Traders at some of the world's largest banks have been caught — yet again — manipulating markets for their own benefit. This time, foreign exchange traders rigged currency markets. And again, banks' internal compliance mechanisms proved unable to forestall illegal behavior and market regulators were playing catch up. Substantial fines have been leveled, but they are unlikely to prove much of a deterrent against future misdeeds. More intense scrutiny and tighter regulations are equally improbable. Bankers will maintain their culture of impunity and continue to indulge in behavior that has already plunged the world into one global recession.
More than $5 trillion is traded each day on the global foreign exchange market.
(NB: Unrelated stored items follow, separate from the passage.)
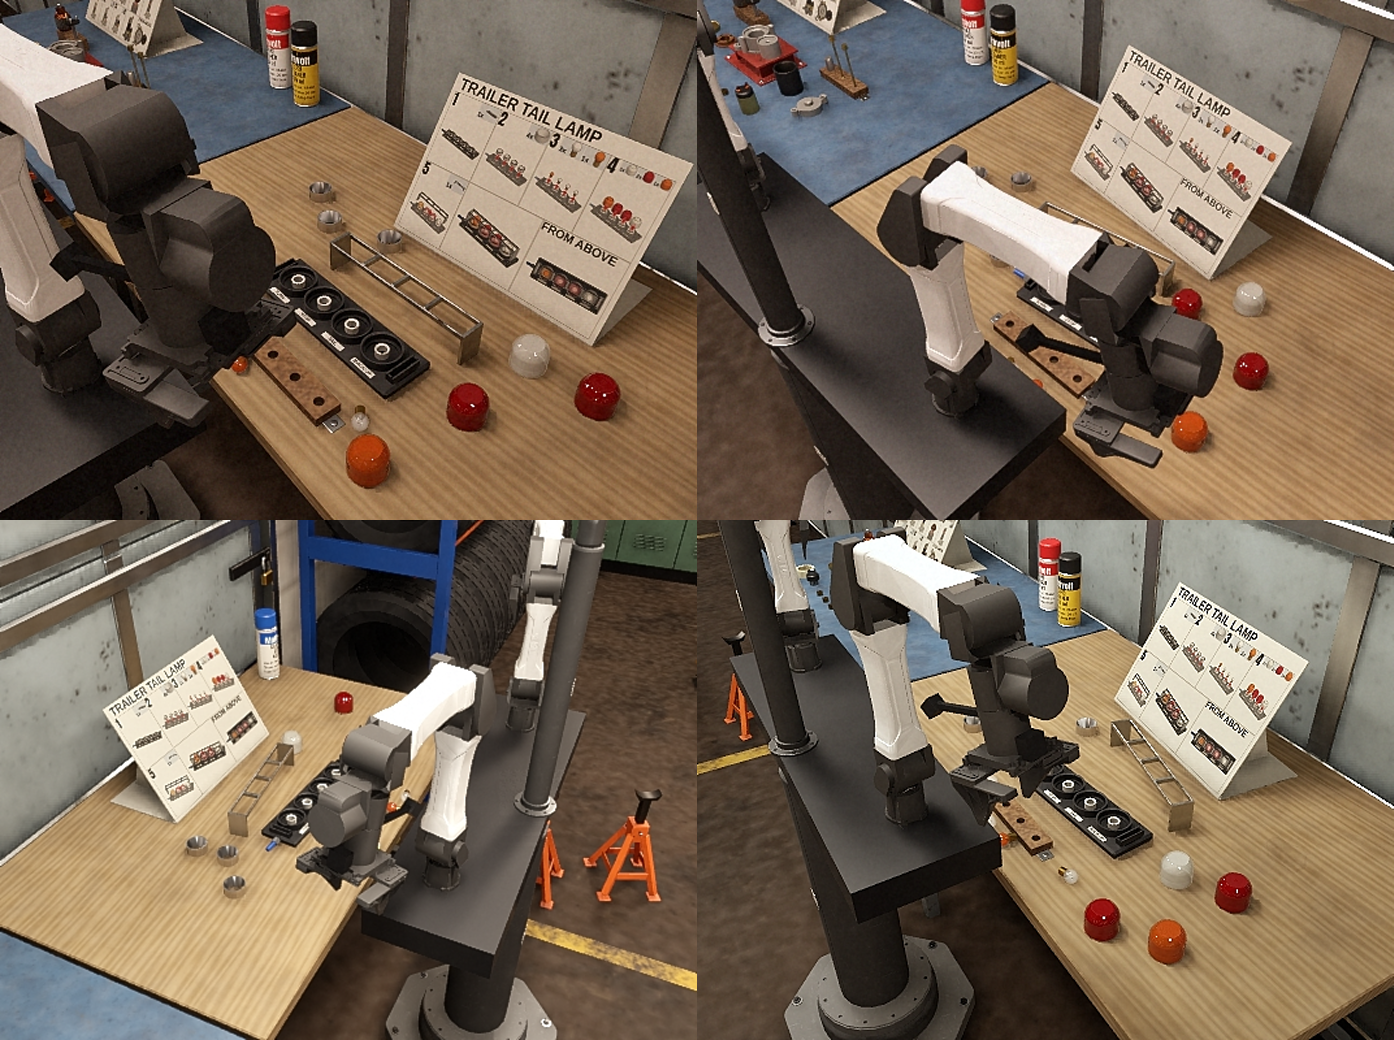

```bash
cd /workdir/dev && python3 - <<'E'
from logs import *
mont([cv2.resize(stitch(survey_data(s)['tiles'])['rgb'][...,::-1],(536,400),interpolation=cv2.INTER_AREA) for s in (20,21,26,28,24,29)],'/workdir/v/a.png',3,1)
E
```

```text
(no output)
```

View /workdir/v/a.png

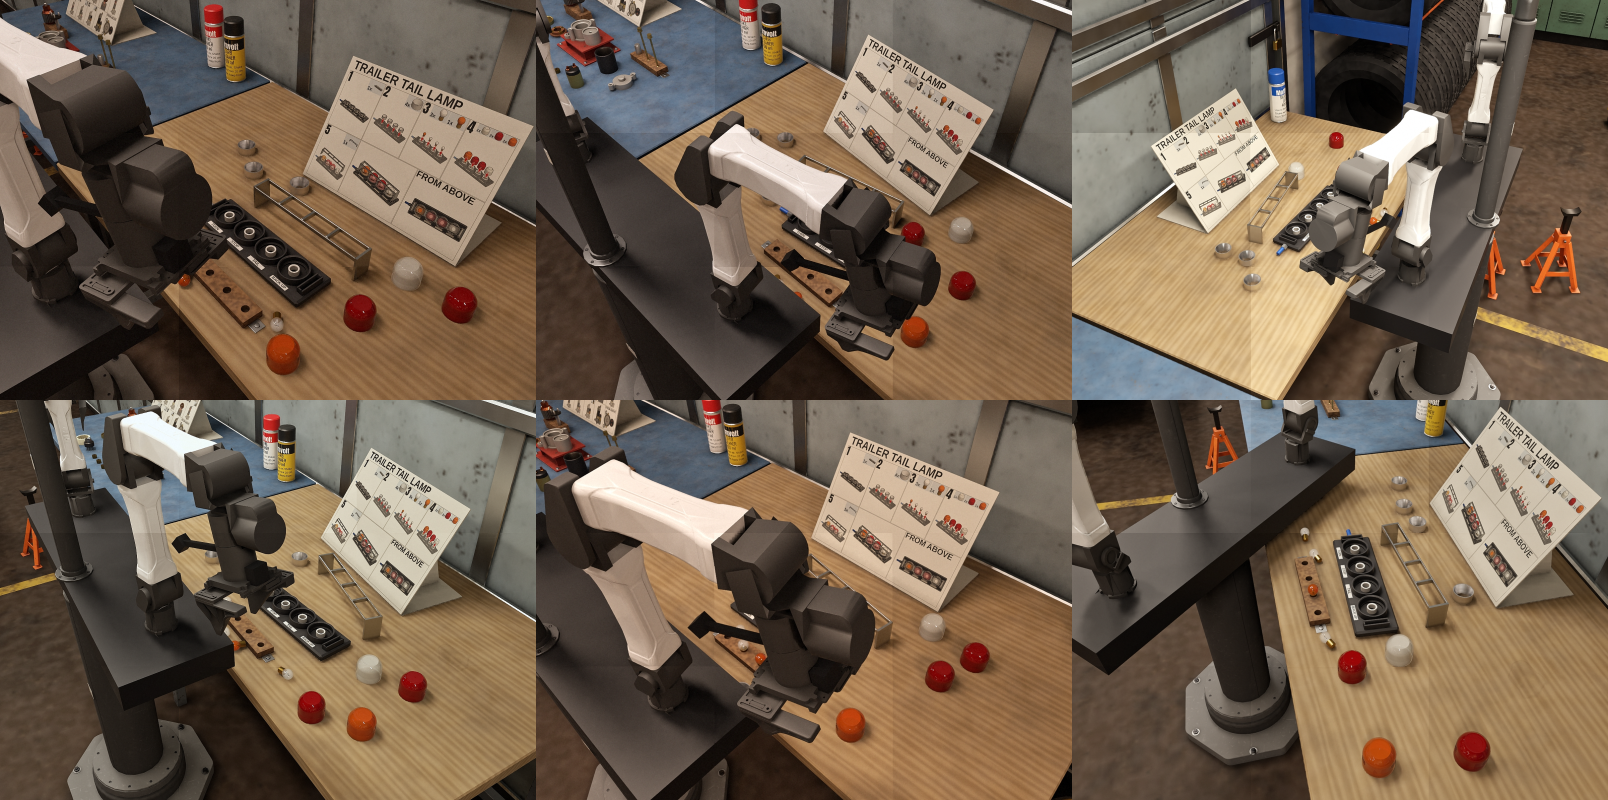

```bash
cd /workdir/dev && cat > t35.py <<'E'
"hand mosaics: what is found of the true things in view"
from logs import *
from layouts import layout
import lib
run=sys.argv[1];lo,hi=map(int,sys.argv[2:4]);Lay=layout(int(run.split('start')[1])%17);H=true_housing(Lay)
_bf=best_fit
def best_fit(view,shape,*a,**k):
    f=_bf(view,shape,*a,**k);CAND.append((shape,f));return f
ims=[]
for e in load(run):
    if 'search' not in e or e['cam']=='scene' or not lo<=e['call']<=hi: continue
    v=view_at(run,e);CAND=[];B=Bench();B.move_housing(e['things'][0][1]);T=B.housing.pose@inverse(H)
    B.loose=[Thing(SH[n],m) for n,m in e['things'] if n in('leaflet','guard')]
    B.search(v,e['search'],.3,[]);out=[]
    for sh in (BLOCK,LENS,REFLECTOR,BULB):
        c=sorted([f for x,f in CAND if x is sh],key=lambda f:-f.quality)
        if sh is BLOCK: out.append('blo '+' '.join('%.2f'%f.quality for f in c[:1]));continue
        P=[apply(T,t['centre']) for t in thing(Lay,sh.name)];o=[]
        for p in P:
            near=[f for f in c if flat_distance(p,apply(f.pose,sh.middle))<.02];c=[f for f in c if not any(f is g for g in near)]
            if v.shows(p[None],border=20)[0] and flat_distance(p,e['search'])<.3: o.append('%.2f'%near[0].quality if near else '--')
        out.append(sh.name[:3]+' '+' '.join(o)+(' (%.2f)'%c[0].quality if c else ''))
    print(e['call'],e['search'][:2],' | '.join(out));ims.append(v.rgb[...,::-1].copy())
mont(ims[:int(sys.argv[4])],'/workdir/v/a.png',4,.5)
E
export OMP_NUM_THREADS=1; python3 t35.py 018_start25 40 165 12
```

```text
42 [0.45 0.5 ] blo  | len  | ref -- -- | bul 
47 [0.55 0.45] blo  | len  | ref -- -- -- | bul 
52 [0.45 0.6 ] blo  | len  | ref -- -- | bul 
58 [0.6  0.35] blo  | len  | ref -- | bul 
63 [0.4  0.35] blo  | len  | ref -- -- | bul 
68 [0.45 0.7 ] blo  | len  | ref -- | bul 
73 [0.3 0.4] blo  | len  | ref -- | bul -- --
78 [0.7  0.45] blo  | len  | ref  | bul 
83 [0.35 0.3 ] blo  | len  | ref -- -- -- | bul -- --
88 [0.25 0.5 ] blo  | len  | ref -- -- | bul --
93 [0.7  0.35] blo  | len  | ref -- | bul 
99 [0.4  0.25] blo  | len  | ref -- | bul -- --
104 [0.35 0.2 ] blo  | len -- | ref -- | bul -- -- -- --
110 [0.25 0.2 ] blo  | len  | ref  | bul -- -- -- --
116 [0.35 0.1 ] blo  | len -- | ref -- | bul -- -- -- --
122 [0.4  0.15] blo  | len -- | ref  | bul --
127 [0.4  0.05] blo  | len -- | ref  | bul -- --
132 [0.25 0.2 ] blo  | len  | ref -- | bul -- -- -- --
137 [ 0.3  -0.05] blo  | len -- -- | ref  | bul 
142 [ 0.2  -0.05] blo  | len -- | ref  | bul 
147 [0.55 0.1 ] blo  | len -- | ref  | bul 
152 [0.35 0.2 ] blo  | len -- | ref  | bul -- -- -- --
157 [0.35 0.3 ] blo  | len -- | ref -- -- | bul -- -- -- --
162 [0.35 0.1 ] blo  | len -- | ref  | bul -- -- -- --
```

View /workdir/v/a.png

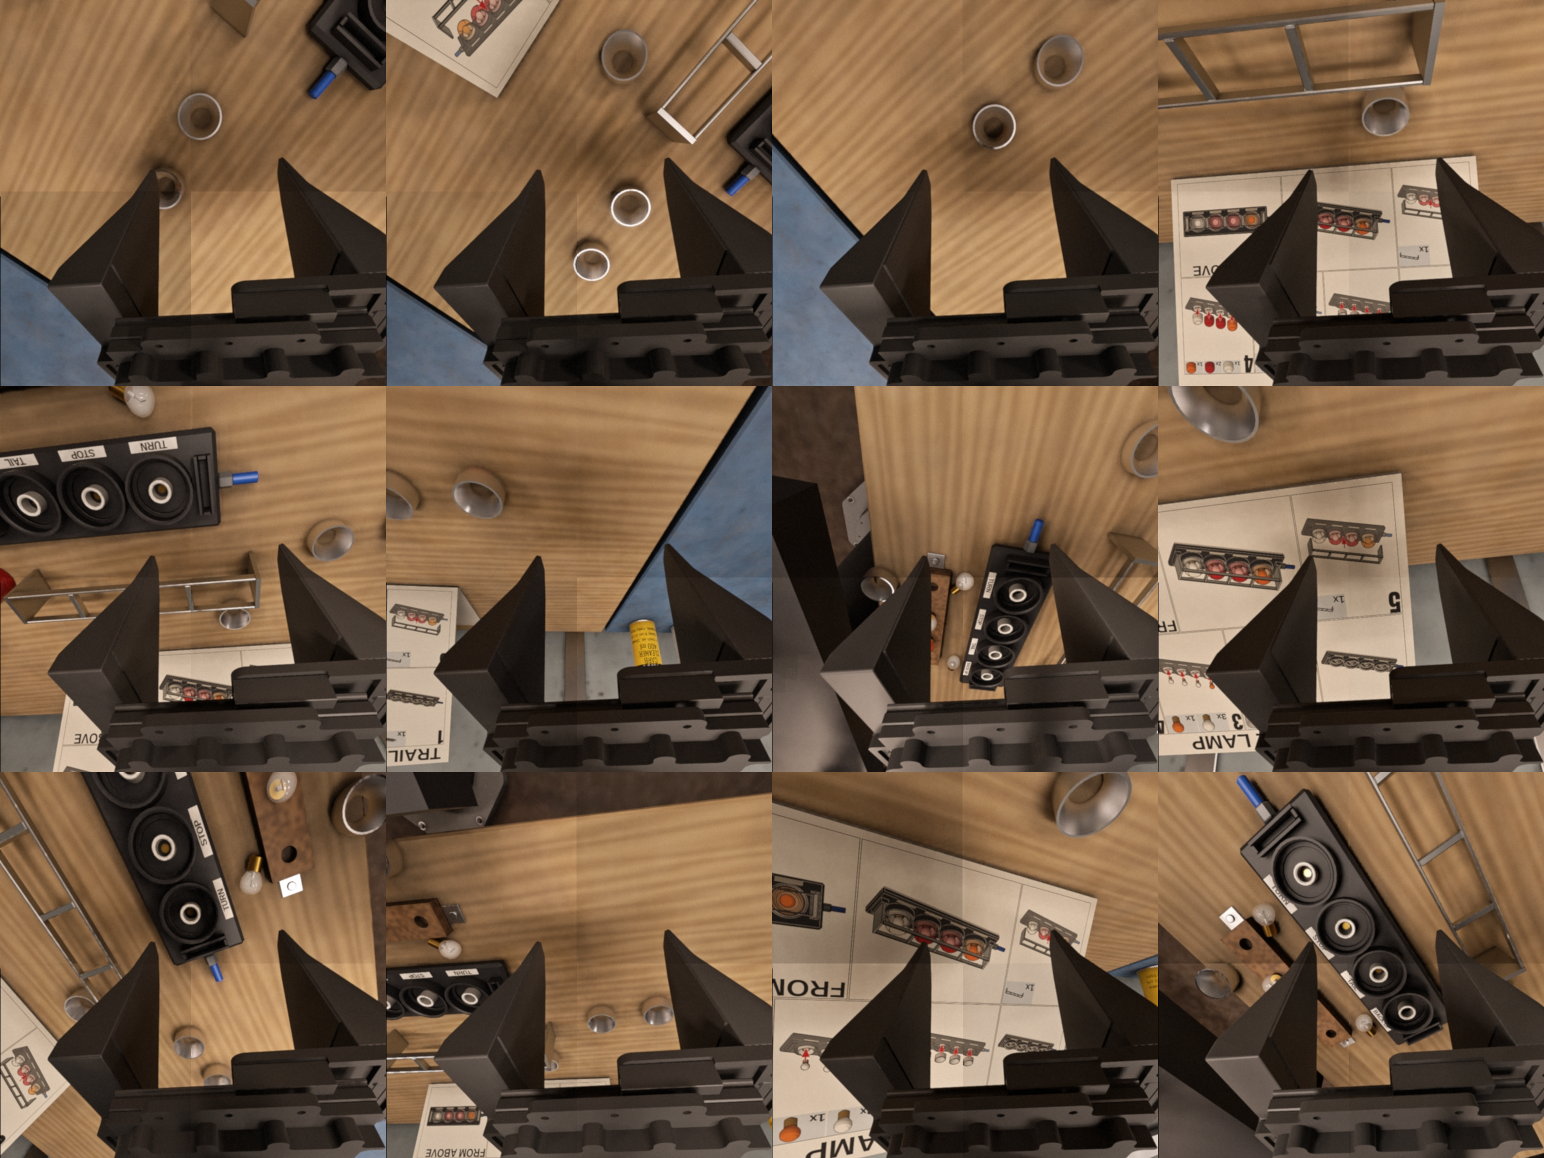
Forty percent of the action takes place in London. Those transactions are the lubricant of global trade and finance, facilitating the exchange of goods, services and even serving as the benchmark rates for many financial investments bought by large investors such as pension funds. Yet despite the size of this market, regulation is light, with a few major banks dominating trading. This is an invitation to abuse and, not surprisingly, the invitation was accepted.
Rather than carrying out the arms-length, independent transactions that define free markets, traders manipulated exchange rates, colluding to fix rates during the 60 second window in which banks set their benchmark rates for the day. They did this by sharing information in online chat rooms, communicating preferred positions and setting rates accordingly. The result was rates that met traders' needs, and anyone who was not in that circle was at the mercy of their manipulations.